Nikon SLR Cameras

Canon? Honestly just need some professional opinions on canons?

Michelle
Michelle

I'm a sophomore photography student and i have a nikon but I've used a canon before and just like the quality better, so i just need suggestions

Steve P
Steve P

Use what YOU are comfortable with and gives you the best results. Honestly, Canon or Nikon are no better than the other. You can get different OPINIONS all day long, but that is all they are.

fhotoace
fhotoace

If you already have Nikon's, then stick with that system

You will certainly not gain any advantage when it comes to sensor performance by switching camera brands

http://www.dxomark.com/...as/Ratings

And the cost of replacing all the Nikkor lenses can be substantial. I know, because in the early 1990's I moved from Canon to Nikon after my old trusty Canon cameras with FD and FL lenses became obsolete.

I do not know how you measured the quality of the Nikon and Canon cameras, but as a person who currently uses my Nikon's and some of my clients Canon's, there's really no difference except in sensor performance.

And that I don't have to spend as much time in the Nikon cameras menu as I do with Canon cameras since all the changes I make (ISO, resolution, white balance, shooting mode and EV modifications) are done using various buttons on the camera

Most of my pro friends who own their own equipment have Nikon's and two of them moved from Canon to Nikon when the Nikon D3 was introduced at the China Olympics.

The pros I know who are staffers, use the cameras supplied to them by their employer and most (but not all) supply Canon cameras.

In the end, cameras and lenses are just tools There's no reason to sell all your Craftsman tools to by Snap-On or Mac tools The tool is only as good as the craftsman.

As a student, you will be using some kind of entry level dSLR to keep your costs down and as you have the money to budget for more equipment, it makes more sense to keep what you have and add glass as you can budget for it than take a loss and switch systems.

Matt
Matt

The differences are pretty small until you get to the really high end cameras. The majority of world press photographers shoot Canon, with Nikon coming in second. Canon dominates sports photography, while I think Nikon does a bit better with the fashion photographers and the like. But part of that is because decades ago, these companies got into certain niches and that has propagated through the generations.

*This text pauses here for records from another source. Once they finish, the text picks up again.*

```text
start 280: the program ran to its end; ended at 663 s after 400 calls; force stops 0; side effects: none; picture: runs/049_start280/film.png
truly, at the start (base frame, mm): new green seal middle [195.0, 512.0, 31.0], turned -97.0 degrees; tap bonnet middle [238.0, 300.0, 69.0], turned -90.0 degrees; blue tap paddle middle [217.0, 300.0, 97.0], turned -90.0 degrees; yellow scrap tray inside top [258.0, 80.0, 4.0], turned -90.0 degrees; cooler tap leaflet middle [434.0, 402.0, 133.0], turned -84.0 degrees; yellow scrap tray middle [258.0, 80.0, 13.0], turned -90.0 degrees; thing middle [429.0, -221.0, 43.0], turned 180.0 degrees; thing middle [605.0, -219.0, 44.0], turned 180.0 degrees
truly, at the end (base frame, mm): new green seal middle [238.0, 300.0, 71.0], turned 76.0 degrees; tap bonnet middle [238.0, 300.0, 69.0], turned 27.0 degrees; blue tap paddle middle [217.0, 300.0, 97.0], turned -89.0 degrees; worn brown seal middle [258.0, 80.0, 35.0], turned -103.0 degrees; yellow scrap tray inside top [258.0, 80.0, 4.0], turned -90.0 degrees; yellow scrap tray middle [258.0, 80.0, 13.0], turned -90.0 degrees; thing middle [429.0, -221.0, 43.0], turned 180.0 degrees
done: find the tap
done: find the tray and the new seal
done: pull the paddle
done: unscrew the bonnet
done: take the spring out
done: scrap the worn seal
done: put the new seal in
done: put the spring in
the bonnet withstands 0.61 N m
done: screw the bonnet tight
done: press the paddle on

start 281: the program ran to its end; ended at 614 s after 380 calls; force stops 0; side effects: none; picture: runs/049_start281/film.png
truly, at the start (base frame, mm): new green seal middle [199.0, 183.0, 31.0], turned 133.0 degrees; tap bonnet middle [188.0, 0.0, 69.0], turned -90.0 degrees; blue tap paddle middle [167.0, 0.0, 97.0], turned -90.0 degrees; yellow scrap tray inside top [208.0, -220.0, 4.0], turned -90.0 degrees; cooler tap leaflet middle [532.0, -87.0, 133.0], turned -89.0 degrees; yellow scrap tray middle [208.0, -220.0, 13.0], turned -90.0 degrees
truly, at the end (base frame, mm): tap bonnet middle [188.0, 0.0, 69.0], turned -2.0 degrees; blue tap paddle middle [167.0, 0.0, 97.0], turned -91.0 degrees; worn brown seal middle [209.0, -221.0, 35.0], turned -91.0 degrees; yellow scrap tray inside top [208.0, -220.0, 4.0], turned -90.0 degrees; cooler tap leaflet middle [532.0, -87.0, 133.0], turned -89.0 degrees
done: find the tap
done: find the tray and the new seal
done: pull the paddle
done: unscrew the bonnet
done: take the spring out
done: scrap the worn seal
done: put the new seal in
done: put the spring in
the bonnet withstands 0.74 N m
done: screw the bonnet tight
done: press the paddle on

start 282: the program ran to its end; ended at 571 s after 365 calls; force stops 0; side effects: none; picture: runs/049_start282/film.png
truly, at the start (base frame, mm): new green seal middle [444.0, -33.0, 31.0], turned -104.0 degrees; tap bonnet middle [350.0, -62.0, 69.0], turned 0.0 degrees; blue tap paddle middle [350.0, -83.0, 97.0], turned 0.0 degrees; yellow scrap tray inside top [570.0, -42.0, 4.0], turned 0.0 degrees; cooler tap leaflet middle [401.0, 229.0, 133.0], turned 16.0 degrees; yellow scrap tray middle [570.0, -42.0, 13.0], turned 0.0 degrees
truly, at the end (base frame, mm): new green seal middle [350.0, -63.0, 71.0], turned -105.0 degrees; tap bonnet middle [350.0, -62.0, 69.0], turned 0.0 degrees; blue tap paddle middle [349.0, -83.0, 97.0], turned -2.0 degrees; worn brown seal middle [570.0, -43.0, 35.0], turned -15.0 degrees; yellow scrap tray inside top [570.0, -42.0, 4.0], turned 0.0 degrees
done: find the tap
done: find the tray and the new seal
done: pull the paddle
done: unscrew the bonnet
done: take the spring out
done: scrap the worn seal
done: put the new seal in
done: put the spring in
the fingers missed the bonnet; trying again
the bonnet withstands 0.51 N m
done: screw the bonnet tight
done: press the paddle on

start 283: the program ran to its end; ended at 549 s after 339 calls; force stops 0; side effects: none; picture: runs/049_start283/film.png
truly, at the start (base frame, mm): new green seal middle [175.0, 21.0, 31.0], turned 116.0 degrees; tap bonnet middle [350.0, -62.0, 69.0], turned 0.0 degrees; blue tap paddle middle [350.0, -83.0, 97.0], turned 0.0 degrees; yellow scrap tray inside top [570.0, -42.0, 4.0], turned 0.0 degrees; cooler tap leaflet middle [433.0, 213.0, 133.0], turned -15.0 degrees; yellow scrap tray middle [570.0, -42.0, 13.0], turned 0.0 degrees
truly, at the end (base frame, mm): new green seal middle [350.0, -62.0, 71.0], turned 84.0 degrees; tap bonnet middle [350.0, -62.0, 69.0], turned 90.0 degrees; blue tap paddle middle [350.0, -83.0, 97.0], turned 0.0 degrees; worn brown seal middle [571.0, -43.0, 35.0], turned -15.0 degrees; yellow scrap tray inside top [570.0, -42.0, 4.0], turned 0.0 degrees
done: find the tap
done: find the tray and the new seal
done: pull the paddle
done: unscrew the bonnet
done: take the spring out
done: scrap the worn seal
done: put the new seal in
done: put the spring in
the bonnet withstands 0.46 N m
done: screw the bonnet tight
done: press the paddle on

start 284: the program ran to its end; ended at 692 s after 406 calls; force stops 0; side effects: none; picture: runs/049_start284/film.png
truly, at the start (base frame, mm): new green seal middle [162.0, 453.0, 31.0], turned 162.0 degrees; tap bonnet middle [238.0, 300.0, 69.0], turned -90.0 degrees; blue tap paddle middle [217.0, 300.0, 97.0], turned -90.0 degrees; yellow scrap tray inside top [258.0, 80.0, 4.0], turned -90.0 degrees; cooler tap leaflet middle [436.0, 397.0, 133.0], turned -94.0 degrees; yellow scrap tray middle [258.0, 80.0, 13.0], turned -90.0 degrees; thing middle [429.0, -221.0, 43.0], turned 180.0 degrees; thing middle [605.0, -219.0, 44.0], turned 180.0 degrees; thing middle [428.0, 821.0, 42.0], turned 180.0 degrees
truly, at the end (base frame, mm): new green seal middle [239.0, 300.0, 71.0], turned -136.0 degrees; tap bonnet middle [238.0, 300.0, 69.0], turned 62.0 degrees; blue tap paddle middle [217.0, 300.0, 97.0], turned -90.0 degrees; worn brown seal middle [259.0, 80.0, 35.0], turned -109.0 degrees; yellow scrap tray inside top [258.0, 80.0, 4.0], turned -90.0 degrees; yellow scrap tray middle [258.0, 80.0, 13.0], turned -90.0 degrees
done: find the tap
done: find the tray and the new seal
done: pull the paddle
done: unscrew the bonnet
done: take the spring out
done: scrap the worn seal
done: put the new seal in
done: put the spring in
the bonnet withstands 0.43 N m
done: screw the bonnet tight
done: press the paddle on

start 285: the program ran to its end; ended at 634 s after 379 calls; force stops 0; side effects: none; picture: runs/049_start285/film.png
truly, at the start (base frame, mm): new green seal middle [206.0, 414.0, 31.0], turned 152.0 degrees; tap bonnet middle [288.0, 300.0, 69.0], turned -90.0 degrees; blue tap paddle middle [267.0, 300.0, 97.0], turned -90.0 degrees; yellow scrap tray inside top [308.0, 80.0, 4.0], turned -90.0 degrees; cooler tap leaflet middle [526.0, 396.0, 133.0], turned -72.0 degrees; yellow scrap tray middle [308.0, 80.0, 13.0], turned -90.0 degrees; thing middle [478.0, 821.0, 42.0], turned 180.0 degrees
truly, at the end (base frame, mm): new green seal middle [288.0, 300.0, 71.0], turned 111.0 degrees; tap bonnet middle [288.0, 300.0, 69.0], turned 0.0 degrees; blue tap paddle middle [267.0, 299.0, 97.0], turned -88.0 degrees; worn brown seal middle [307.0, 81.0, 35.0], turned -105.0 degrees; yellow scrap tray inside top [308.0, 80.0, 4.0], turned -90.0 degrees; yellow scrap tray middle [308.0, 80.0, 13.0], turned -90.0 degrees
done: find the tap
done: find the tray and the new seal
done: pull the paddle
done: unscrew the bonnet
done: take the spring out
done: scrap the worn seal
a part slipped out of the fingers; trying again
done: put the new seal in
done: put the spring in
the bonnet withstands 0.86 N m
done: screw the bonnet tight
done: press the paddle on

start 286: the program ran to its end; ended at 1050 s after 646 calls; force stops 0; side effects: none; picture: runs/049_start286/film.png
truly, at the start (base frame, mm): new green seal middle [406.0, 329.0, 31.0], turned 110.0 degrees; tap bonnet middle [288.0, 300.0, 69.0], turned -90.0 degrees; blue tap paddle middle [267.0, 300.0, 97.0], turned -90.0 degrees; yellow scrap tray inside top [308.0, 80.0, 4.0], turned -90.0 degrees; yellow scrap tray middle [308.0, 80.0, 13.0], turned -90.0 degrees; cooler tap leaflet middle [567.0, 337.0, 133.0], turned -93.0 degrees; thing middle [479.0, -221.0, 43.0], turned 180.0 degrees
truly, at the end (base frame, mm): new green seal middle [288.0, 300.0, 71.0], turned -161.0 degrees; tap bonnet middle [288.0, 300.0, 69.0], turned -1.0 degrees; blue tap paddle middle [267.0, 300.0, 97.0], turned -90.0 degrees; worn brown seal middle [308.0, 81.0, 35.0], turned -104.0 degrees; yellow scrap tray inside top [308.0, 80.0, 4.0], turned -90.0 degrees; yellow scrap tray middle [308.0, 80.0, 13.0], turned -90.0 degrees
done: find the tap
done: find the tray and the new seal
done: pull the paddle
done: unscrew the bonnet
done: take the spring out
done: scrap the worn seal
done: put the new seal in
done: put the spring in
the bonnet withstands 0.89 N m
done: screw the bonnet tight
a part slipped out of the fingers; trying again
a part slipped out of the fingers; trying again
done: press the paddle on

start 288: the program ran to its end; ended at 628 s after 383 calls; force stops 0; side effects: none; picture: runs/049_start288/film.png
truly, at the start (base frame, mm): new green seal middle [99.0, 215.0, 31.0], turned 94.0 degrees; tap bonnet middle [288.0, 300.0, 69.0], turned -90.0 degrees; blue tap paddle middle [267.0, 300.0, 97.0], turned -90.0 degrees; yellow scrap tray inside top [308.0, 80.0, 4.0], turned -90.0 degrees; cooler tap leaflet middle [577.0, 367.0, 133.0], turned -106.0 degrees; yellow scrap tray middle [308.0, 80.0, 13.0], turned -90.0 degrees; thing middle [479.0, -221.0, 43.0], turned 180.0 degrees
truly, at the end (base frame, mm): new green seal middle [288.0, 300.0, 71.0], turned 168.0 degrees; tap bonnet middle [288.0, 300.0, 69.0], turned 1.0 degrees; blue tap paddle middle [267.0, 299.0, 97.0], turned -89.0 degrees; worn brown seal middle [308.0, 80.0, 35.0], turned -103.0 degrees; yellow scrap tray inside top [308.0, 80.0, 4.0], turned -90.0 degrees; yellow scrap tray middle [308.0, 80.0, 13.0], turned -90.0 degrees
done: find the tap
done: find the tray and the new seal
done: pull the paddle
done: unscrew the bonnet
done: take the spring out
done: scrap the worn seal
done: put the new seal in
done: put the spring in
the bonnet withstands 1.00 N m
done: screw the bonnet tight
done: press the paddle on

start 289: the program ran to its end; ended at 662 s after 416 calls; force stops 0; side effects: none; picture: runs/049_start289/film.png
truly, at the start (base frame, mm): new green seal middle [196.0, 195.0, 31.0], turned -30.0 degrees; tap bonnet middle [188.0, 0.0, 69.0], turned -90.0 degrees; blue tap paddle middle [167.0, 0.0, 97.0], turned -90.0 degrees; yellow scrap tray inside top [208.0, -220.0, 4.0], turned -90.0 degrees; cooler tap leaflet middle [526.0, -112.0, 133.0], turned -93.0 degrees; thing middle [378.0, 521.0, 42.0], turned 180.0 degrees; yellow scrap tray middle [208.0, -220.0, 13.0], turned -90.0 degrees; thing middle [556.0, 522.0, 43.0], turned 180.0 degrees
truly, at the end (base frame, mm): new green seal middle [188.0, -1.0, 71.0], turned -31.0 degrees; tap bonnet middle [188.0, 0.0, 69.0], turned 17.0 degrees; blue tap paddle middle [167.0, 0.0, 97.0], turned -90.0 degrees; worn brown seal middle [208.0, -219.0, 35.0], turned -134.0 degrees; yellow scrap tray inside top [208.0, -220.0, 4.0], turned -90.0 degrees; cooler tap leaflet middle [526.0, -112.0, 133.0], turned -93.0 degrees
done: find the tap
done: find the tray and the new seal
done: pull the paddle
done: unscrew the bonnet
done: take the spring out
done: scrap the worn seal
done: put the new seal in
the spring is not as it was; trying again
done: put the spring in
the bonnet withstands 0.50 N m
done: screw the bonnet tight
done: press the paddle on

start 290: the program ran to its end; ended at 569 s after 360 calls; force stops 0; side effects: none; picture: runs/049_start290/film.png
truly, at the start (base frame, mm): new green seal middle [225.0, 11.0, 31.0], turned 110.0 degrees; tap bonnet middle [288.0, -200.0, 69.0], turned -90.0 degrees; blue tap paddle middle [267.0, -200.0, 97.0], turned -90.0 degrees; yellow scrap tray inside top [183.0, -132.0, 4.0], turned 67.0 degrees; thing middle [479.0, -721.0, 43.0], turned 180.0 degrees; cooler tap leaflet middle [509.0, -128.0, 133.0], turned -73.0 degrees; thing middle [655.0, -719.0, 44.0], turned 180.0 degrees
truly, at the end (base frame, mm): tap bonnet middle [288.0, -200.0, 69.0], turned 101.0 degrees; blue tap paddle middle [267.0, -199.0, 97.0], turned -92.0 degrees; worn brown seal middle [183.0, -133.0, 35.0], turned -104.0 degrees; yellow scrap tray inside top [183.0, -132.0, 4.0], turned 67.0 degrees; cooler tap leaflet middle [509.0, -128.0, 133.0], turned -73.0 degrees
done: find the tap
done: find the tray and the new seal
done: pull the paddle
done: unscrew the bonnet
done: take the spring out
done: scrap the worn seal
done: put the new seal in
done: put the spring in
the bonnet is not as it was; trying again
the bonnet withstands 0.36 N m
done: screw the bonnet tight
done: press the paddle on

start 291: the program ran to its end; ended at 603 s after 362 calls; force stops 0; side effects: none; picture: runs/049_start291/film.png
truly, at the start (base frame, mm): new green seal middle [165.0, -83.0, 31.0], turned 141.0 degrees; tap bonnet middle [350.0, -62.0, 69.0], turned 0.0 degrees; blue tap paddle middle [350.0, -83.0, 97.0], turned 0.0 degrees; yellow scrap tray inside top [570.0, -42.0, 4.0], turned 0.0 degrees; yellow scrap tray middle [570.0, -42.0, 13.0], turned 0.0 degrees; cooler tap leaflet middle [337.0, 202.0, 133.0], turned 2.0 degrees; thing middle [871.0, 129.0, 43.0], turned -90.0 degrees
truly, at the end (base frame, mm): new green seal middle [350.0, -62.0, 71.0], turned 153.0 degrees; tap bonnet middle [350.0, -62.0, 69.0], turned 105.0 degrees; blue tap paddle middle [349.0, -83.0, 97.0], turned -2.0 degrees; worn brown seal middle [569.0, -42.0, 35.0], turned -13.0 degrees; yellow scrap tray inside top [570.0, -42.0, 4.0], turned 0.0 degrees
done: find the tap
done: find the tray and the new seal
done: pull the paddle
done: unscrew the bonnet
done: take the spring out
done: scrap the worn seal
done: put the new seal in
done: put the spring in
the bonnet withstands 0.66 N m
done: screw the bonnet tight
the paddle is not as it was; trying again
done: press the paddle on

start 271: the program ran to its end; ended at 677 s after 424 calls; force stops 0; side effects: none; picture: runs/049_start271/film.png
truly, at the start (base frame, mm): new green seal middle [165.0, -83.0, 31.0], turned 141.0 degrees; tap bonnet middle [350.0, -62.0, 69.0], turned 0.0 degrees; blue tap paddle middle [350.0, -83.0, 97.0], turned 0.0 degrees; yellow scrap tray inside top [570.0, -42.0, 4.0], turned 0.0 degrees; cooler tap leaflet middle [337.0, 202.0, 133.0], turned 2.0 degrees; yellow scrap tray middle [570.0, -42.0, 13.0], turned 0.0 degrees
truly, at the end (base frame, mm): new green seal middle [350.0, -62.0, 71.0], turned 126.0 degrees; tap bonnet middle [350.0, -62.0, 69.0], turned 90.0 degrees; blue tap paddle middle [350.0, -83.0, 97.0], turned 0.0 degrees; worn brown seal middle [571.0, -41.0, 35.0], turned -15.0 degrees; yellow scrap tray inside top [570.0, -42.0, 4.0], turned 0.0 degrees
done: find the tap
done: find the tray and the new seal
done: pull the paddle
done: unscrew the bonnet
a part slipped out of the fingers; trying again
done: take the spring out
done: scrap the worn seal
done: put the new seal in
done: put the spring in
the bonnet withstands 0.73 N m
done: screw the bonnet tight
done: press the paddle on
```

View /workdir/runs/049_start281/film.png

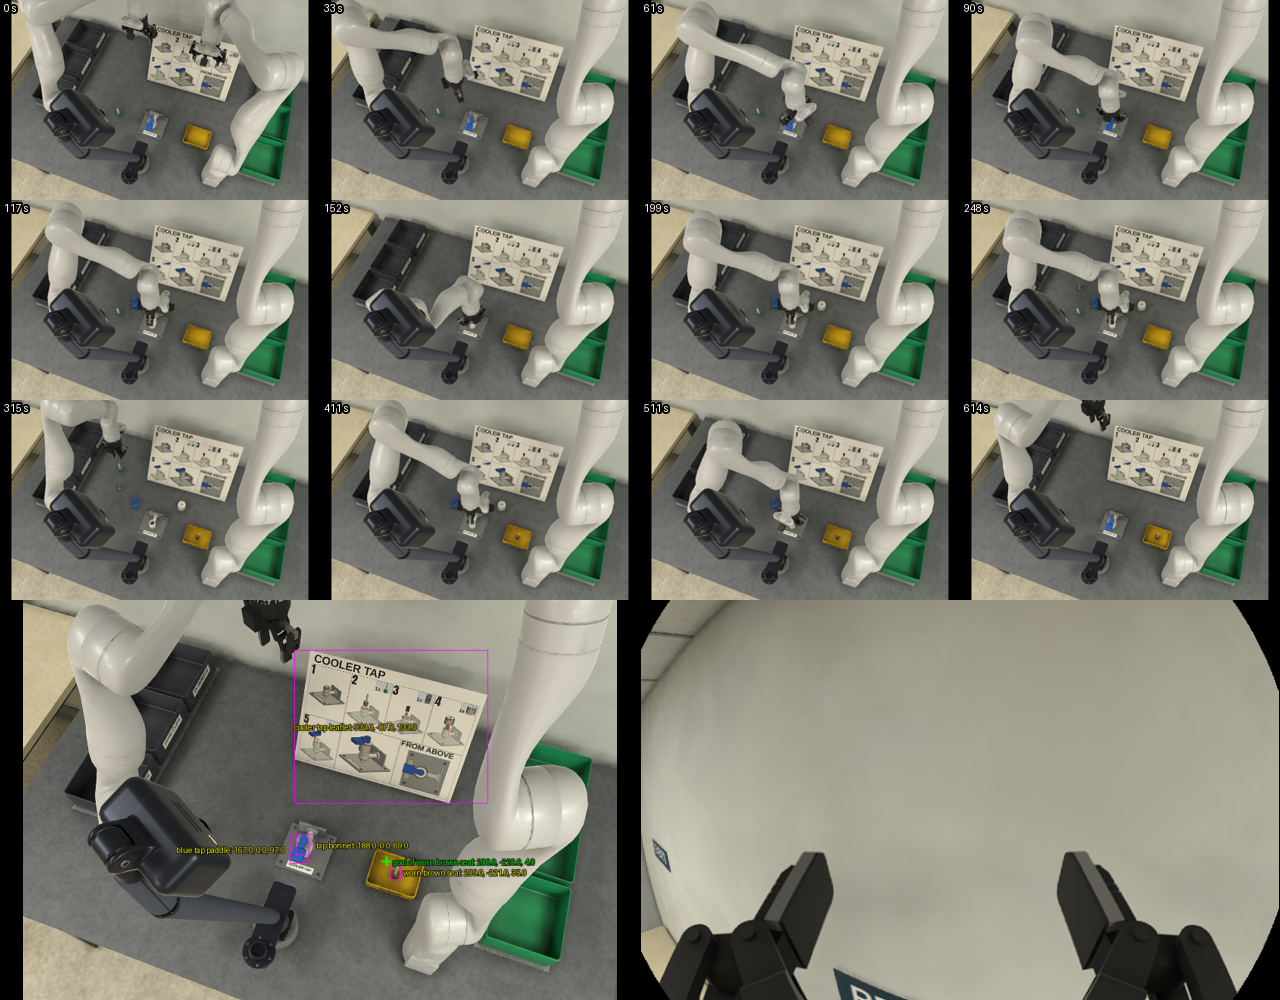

Both cameras are excellent. You may be more tuned to one over the other, but side by side for 95+% of photos you would not be able to tell the difference.

Politely Dazed
Politely Dazed

Yeah, it's all been said by guys with Way more time in the field than me. If you know how to use a camera, you can use any camera. The two are so close together it's not really worth worrying about. I'm a Canon guy simply because when I first got into this as a hobby, the salesman talked me into a Canon and I haven't switched.

keerok
keerok

If you mean dSLR's, the difference between the two is simply control layout. The controls themselves are the same. Nikon has most everything under your fingertips while Canon will make you enter the menu once in a while. It's a matter of preference or simply getting used to if you already have the camera.

If you mean picture quality, then there's absolutely no difference because that depends mostly on your skill.

Photofox
Photofox

My opinion is that they are great. I have always used them and never had a problem.

Guest
Guest

Canon and Nikon make comparable cameras of comparable quality.

I'd say if you have a Nikon - then stick with that. There's no reason you can't get just as good quality images. If you can't, the problem is you, not the camera.

I use a Canon DSLR, but there's absolutely nothing wrong with Nikon DSLRs, or any other DSLR for that matter. A camera is just a tool - in the right hands, the brand is irrelevant.